The nation’s healthcare sector have remained what was once described as “mortuaries”. Even as several other countries that take seriously the issue of promoting the healthcare of its citizens have utilised the sad incident of covid-19 to advance it’s healthcare processes. But sadly, our leaders still rely on foreign medical consultations for ailments as little as headache. No wonder our health institutions have remained at best construction with attendant industrial action in their ramifications.

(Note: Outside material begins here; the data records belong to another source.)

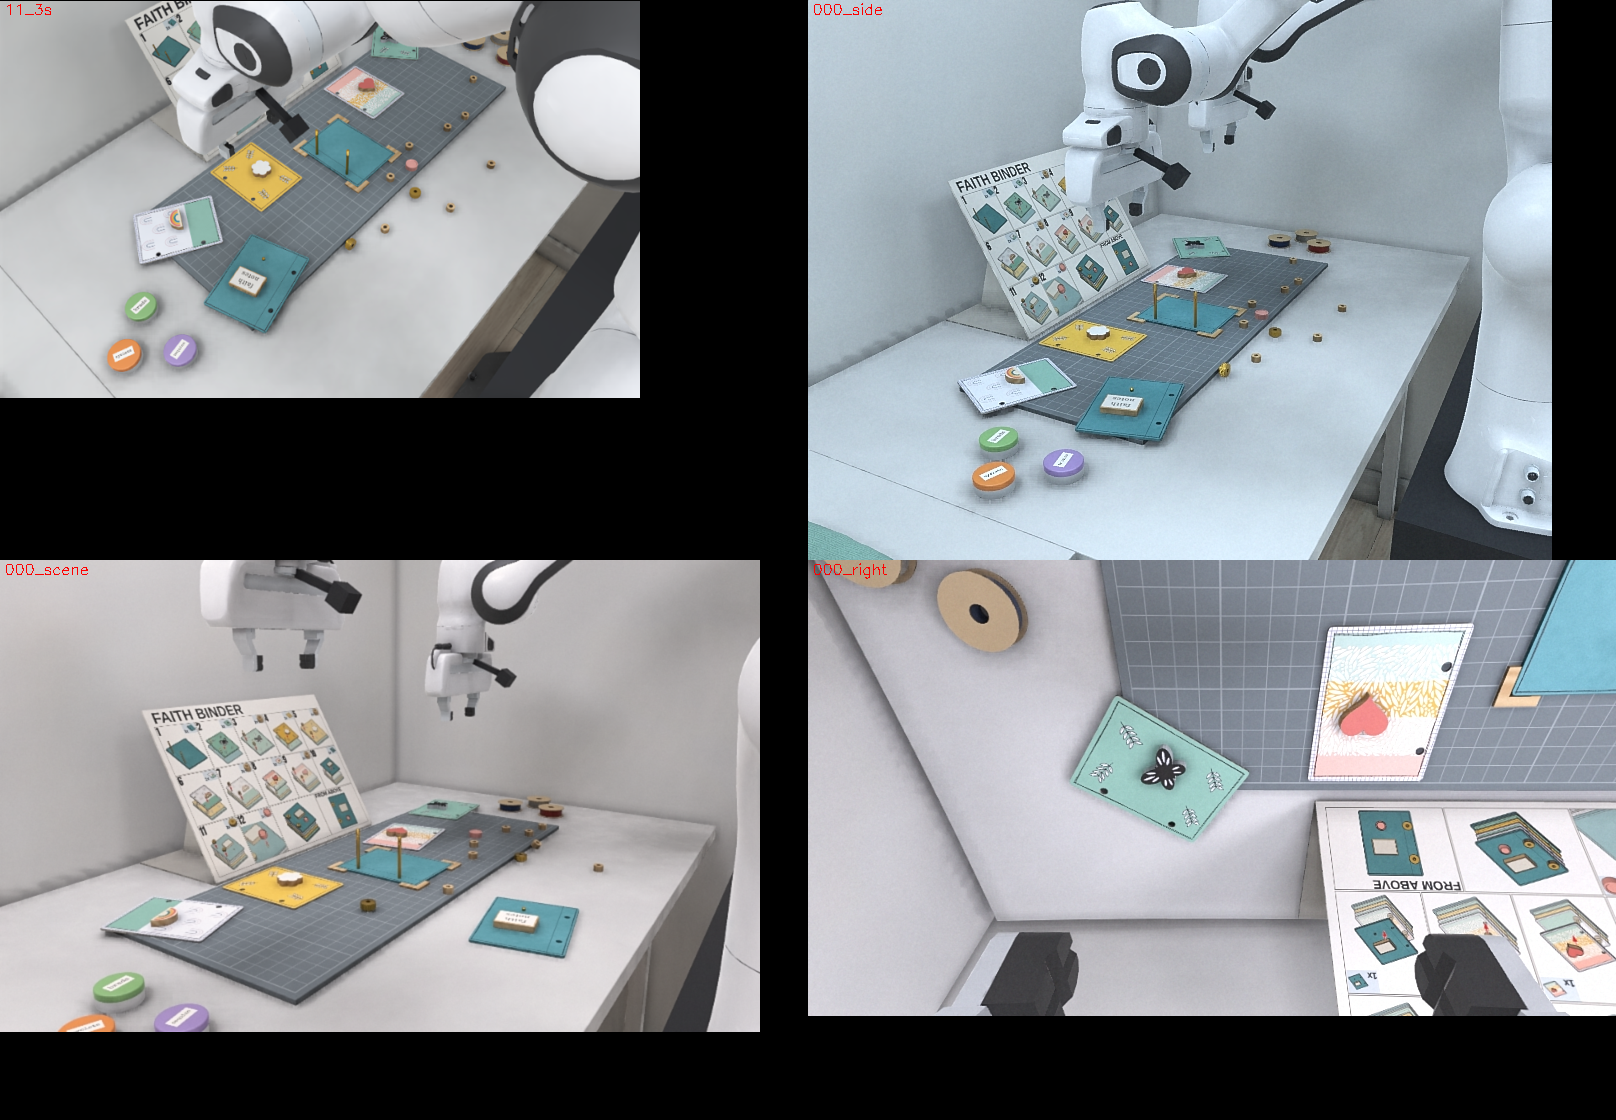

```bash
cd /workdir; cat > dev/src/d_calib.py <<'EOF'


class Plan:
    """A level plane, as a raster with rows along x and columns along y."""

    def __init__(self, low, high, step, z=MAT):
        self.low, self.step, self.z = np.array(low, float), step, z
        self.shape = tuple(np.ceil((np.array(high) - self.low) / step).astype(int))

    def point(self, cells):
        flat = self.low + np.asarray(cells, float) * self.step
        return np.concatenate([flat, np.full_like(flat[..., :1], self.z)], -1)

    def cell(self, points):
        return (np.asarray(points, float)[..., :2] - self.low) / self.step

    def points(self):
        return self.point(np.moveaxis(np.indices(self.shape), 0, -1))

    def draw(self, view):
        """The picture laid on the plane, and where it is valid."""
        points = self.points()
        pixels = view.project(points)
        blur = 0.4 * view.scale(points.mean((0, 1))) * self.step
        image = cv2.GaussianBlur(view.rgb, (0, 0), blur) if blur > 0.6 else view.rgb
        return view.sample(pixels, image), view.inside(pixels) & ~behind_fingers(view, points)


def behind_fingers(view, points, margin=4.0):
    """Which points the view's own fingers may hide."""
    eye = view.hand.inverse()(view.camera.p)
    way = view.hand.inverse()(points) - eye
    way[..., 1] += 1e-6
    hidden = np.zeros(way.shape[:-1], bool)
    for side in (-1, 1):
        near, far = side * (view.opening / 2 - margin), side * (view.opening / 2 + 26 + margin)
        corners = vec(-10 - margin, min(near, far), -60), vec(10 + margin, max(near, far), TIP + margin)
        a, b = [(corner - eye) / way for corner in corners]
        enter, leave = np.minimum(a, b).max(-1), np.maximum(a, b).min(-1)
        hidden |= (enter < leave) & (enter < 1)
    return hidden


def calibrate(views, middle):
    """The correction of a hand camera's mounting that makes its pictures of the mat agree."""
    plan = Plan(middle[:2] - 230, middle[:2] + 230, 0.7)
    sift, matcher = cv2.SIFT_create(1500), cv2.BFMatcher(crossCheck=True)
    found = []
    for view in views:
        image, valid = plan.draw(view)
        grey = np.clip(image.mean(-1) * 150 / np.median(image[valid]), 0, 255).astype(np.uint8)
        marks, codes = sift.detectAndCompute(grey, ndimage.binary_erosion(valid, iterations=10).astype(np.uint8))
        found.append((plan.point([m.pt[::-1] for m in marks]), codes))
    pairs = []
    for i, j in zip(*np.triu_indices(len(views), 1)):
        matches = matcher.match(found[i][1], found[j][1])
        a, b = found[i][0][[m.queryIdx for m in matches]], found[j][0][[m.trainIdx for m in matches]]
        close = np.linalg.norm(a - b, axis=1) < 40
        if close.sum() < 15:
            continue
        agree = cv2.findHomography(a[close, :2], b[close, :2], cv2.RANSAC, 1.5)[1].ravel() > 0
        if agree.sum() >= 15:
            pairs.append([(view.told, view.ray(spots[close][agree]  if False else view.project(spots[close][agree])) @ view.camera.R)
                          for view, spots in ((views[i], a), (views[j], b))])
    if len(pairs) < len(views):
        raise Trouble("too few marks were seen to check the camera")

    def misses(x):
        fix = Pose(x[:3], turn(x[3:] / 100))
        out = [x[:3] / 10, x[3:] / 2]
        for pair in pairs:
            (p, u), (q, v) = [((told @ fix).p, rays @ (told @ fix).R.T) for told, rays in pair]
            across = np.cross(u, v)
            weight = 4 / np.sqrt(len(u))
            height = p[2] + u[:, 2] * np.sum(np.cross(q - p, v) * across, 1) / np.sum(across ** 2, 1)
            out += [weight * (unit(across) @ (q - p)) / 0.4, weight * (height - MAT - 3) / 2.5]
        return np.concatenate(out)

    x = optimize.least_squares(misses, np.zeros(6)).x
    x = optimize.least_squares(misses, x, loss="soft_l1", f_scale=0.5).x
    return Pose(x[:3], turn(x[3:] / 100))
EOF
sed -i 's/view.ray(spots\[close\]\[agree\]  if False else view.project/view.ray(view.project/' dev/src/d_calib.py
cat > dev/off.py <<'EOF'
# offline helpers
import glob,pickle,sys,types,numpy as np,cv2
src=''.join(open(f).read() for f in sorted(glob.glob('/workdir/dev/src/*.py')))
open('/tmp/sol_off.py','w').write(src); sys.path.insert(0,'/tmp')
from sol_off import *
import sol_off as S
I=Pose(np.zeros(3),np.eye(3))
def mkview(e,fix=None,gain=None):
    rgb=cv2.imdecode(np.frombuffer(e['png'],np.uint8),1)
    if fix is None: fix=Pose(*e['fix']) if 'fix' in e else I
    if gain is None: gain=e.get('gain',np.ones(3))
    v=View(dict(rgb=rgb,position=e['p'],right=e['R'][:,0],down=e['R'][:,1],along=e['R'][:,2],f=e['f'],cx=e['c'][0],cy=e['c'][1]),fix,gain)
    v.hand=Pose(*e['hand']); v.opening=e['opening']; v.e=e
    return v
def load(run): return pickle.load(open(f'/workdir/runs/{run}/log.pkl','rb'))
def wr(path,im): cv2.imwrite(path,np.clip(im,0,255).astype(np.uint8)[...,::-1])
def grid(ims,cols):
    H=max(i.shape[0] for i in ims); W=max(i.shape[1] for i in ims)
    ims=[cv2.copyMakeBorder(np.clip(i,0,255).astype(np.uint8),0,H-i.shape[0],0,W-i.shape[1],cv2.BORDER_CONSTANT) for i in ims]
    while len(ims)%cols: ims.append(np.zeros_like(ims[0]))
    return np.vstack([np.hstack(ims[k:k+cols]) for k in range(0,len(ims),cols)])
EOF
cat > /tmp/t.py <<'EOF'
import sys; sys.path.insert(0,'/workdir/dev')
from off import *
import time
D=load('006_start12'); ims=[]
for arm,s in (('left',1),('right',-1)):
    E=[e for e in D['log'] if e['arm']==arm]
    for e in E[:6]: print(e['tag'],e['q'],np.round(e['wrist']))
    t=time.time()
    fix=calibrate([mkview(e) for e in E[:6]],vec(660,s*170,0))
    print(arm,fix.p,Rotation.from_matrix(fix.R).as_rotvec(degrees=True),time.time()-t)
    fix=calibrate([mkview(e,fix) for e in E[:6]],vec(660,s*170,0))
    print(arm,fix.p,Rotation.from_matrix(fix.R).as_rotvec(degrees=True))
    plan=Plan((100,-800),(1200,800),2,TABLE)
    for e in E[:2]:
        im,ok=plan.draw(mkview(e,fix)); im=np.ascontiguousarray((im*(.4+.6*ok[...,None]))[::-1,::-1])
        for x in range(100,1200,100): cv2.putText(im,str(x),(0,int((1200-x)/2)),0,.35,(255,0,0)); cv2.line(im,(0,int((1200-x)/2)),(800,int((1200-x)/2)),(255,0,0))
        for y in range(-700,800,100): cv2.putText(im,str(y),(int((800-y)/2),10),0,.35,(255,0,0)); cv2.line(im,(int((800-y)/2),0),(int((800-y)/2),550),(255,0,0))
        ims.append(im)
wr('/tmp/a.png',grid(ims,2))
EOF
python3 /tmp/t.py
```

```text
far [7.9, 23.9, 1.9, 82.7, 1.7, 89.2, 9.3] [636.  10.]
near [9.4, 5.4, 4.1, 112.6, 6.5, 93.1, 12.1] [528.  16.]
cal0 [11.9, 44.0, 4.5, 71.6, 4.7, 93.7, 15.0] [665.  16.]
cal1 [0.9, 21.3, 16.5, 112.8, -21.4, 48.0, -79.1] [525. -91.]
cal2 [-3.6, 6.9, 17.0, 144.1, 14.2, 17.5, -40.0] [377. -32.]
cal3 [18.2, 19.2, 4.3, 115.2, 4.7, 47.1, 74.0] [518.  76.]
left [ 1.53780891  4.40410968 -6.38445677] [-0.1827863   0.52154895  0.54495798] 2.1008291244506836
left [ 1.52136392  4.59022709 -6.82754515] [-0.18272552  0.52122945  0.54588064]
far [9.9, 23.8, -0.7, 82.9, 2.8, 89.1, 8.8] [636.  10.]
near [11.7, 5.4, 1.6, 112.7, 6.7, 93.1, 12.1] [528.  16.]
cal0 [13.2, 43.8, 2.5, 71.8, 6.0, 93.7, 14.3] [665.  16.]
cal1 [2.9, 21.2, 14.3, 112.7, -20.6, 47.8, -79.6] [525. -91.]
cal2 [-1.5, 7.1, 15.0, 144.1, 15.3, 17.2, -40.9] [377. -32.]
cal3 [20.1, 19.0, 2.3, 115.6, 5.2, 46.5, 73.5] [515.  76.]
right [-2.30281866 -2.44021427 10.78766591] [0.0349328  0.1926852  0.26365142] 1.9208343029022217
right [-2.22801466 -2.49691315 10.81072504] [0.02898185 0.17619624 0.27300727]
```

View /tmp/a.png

Is it the issue of bribery and corruption that one should not worry about? With the Economic and Financial Crimes Commission (EFCC), the Independent Corrupt Practices and Other Related Offences Commission (ICPC) as well as other law enforcement agencies, there is no respite. Just few days ago, the nation was awash as to how some unscrupulous Nigerians diverted a so-called school feeding programme at a time schools were closed when due to the corona virus pandemic to swindle billions of Naira. Should we bring up again the sleaze at the Niger Delta Development Commission (NDCC), the Constituency Project scams, Audit Scams, Oil Subsidy Scams, Turn Around Maintenance of our refineries scams, Employment scams, Pension Scams, not forgetting the billion dollar Arms Scam. In all these, only the political leaders see these differently. The ordinary Nigerian perceive huge perfidy around those areas while our politicians see such as mere drama where microphones should be put off. It has remained worrisome that reports of probe panels in the country have continued to gather dust. Out law enforcement agencies have on their part, not helped matters. With the disgraceful collection of bribes along our roads to the extent that they shamelessly give out change to commuters, The AUTHORITY wonders where we are heading to. It is a shame that all the X-squads of the police, the military, the customs, the immigration and other paramilitary outfits have just remained cosmetic, rather than functional.

At 60 there is no doubt that the dreams of our founding fathers have been put on the reverse gear. It is also debilitating that there is hardly any sector that beings cheer. All the other countries which attained independence at the same time with Nigeria have moved on, on the path of progress and growth while we have continuously applied the reverse gear. Although our leaders try stridently to project the nation as towing a path of growth, but every indices of growth and progress, including our foreign reserves, national integrity and level of patriotism, have not supported the claims of our leaders.

Nigeria needs more than anything else, leaders that would eschew narrow parochialism and promote industry, merit, integrity and honesty. A situation where nepotism smells to high heaven in our national schemes is too terrible and can never bring about any progress. A situation where the youth continues to resort to 419 and other vices to survive and sees the nation as not holding any hope for their future is most unfortunate and should not be allowed to continue this way.

Our leaders should endeavour to do what they ought to do to reverse all negative mindset and parochialism that have continued to bug down our country. Solution to these problems lie with our leaders as the buck stops on their table. Time to do so is now and the 60th Independence Anniversary provides effective window to do so.